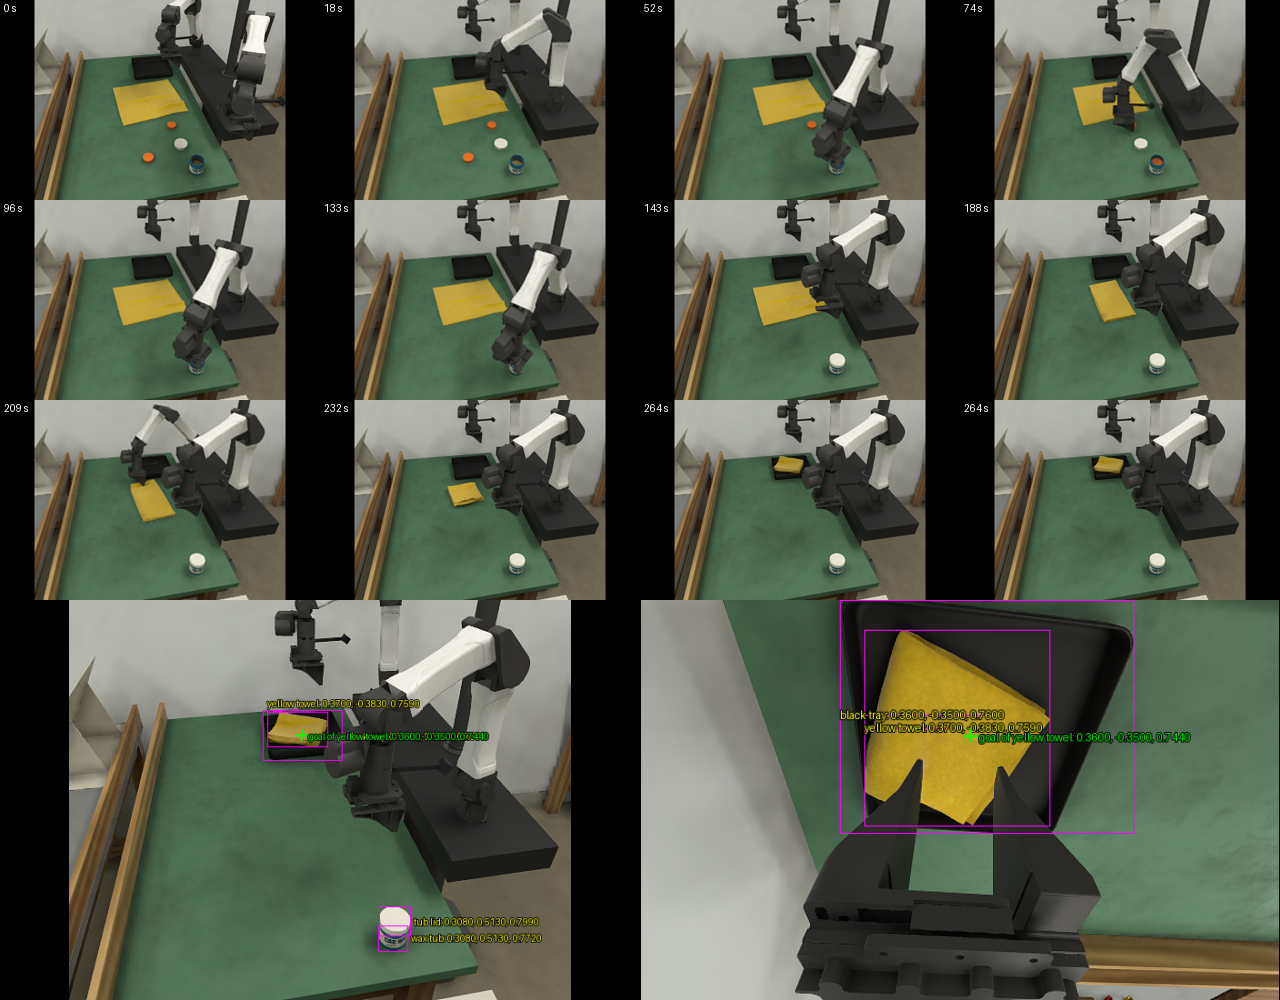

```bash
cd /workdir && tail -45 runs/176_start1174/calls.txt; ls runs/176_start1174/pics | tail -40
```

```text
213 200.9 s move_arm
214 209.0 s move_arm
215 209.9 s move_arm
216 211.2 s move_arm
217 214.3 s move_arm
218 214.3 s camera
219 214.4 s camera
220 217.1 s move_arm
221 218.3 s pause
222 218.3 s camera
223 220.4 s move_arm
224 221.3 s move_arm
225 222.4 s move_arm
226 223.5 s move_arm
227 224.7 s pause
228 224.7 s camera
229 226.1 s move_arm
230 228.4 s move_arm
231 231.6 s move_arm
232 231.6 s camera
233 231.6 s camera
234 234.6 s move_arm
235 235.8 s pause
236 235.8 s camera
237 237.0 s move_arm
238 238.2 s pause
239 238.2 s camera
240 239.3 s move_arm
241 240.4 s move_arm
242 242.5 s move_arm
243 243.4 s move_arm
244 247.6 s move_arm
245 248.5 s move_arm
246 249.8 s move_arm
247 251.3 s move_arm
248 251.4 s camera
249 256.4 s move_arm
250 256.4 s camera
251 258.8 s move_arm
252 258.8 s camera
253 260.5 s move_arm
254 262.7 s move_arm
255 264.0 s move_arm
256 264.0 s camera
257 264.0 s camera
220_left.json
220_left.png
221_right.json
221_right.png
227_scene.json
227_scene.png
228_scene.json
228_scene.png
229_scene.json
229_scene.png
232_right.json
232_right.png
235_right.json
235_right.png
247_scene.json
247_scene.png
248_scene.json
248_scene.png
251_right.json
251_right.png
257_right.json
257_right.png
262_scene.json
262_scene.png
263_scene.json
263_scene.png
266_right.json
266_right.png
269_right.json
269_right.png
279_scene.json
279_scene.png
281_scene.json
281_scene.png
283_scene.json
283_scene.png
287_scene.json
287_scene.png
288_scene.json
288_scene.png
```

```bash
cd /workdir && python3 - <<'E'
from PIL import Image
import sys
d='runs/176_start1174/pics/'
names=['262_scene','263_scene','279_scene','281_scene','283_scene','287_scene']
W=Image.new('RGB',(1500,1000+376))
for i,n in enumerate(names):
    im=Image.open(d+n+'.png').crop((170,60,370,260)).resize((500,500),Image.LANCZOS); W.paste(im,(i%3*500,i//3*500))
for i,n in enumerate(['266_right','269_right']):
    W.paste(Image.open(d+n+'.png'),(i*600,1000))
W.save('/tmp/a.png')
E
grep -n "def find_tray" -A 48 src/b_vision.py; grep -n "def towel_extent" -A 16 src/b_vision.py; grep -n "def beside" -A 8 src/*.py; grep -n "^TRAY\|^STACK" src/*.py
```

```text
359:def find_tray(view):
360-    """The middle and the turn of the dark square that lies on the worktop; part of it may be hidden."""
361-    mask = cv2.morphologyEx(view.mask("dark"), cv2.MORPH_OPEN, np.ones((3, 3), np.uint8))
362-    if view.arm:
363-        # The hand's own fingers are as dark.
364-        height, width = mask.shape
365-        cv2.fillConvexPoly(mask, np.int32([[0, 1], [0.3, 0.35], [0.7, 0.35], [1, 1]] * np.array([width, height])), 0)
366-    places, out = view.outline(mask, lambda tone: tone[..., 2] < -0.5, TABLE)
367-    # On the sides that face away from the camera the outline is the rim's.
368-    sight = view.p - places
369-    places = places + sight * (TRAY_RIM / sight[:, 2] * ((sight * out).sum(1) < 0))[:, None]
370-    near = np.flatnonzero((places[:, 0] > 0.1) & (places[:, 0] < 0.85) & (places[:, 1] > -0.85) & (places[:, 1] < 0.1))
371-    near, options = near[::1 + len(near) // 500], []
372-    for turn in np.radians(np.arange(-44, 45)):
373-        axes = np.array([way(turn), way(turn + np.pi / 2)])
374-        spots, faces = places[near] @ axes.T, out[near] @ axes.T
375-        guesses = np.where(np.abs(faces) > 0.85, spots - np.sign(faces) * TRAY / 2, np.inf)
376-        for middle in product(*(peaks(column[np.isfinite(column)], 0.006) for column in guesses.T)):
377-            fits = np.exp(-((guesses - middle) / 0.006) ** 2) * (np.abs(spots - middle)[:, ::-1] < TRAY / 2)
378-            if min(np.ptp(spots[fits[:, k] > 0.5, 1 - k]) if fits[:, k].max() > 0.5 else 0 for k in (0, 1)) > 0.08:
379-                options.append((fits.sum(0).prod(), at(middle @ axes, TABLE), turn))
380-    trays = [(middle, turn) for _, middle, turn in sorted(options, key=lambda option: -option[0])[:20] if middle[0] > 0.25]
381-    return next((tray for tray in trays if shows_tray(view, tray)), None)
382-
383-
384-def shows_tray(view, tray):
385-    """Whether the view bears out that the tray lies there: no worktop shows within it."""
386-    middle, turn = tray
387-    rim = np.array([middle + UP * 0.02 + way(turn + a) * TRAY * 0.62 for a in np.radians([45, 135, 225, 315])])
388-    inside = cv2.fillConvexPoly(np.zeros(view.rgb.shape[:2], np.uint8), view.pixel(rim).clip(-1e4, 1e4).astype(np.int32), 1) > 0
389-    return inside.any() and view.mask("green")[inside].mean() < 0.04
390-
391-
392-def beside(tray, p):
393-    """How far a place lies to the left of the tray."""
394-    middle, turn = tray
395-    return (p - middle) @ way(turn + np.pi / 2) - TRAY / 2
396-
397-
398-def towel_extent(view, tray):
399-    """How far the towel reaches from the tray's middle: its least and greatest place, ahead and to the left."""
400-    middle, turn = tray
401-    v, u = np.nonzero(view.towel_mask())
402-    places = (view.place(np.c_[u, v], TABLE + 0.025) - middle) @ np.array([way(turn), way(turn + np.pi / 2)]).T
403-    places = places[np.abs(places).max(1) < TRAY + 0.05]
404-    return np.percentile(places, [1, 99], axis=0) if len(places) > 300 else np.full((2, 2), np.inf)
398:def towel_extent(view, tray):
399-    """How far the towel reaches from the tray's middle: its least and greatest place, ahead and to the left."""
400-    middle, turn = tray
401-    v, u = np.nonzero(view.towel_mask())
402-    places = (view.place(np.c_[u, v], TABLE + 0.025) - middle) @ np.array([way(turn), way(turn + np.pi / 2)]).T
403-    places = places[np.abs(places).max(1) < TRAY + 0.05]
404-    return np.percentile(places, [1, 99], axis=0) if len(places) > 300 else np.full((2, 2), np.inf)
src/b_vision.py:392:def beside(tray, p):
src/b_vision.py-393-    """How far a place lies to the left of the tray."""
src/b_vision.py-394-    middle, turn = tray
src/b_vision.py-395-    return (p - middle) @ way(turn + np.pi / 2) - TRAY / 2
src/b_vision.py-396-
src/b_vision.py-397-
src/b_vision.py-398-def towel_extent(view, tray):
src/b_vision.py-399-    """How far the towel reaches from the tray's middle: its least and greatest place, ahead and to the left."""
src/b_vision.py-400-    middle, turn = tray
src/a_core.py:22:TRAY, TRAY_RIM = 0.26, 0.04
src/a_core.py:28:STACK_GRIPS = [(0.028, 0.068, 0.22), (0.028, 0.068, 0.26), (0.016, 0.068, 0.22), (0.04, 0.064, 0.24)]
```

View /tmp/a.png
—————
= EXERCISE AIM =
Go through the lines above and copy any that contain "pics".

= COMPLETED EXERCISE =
cd /workdir && tail -45 runs/176_start1174/calls.txt; ls runs/176_start1174/pics | tail -40
d='runs/176_start1174/pics/'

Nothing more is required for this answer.